Without disability insurance, disability can be a financial disaster for you and your family. If you become disabled during your working life, you lose your earning power, but you can continue to have the same living expenses along with mounting medical costs. If you decide to purchase disability insurance, ask the following questions to make sure you get the coverage you need. If you ever become disabled, the right disability insurance policy can help you avoid financial ruin while you recover your health.
How does the disability insurance plan define disability?
Some disability insurance policies consider you disabled only if you are unable to perform the duties of any job, which means you may not be eligible for disability benefits if you can still manage a low-skill, low-wage job. Better disability insurance plans pay benefits if you are unable to perform the duties and fulfill the responsibilities of your usual occupation.

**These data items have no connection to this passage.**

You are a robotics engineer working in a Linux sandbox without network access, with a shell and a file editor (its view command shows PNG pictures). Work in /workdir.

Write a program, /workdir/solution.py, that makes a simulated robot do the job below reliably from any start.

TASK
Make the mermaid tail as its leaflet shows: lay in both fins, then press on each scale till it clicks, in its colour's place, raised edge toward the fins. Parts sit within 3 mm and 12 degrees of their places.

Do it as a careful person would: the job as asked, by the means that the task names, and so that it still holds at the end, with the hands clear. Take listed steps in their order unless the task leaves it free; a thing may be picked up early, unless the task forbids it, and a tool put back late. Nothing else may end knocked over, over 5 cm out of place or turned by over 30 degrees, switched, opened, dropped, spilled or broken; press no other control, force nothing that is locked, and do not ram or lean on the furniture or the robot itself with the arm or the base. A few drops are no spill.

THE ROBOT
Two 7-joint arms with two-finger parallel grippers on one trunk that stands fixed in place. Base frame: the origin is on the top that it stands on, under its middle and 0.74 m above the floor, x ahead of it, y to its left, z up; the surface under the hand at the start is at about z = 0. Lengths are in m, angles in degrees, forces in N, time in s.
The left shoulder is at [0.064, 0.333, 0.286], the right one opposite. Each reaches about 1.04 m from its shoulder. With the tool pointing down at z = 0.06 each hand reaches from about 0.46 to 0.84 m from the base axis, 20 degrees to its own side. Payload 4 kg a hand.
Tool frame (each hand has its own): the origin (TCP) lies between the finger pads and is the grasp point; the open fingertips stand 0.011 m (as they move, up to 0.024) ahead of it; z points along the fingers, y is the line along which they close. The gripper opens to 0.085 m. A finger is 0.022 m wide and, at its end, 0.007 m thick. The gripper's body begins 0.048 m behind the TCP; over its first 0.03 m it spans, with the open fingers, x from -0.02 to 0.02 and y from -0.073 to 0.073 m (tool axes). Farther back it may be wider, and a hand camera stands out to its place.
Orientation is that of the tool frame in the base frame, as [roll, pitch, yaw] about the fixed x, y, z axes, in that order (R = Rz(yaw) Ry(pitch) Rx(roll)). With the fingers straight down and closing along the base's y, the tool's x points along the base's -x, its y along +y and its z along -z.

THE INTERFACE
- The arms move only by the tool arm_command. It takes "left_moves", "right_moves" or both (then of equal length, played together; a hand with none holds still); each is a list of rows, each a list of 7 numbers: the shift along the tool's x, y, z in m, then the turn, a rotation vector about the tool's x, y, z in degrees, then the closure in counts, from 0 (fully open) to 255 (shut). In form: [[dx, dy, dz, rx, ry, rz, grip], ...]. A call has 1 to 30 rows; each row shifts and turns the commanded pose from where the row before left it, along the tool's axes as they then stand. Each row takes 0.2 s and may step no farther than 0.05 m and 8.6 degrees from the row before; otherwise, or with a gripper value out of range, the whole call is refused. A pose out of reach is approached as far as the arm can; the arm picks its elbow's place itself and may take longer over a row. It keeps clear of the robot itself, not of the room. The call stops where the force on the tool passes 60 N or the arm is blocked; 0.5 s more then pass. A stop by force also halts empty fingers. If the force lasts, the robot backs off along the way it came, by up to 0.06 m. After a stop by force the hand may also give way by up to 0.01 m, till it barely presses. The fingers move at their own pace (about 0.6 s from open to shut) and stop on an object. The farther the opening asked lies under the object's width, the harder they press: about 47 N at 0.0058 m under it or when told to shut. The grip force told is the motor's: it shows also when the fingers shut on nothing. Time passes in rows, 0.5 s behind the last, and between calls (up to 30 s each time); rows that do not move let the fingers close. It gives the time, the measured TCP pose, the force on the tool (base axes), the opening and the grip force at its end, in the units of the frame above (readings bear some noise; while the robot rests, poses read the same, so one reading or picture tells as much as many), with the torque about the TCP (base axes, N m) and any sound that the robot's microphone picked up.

When do disability insurance benefits begin?
Most plans have a waiting period after an illness and before payments begin. Your waiting period will depend on your policy. Your first disability payment can range from 60 days to a year depending on your policy’s particular waiting period. If you are able to choose your waiting period and would like a lower disability insurance premium, you will want to choose a longer waiting period.
Disability Coverage Options:
- Any Occupation: This definition is more restrictive as benefits are only paid if the insured is unable to perform the duties of any gainful occupation for which he is suited by education, training or experience. Several sites have more information on disability insurance decision points.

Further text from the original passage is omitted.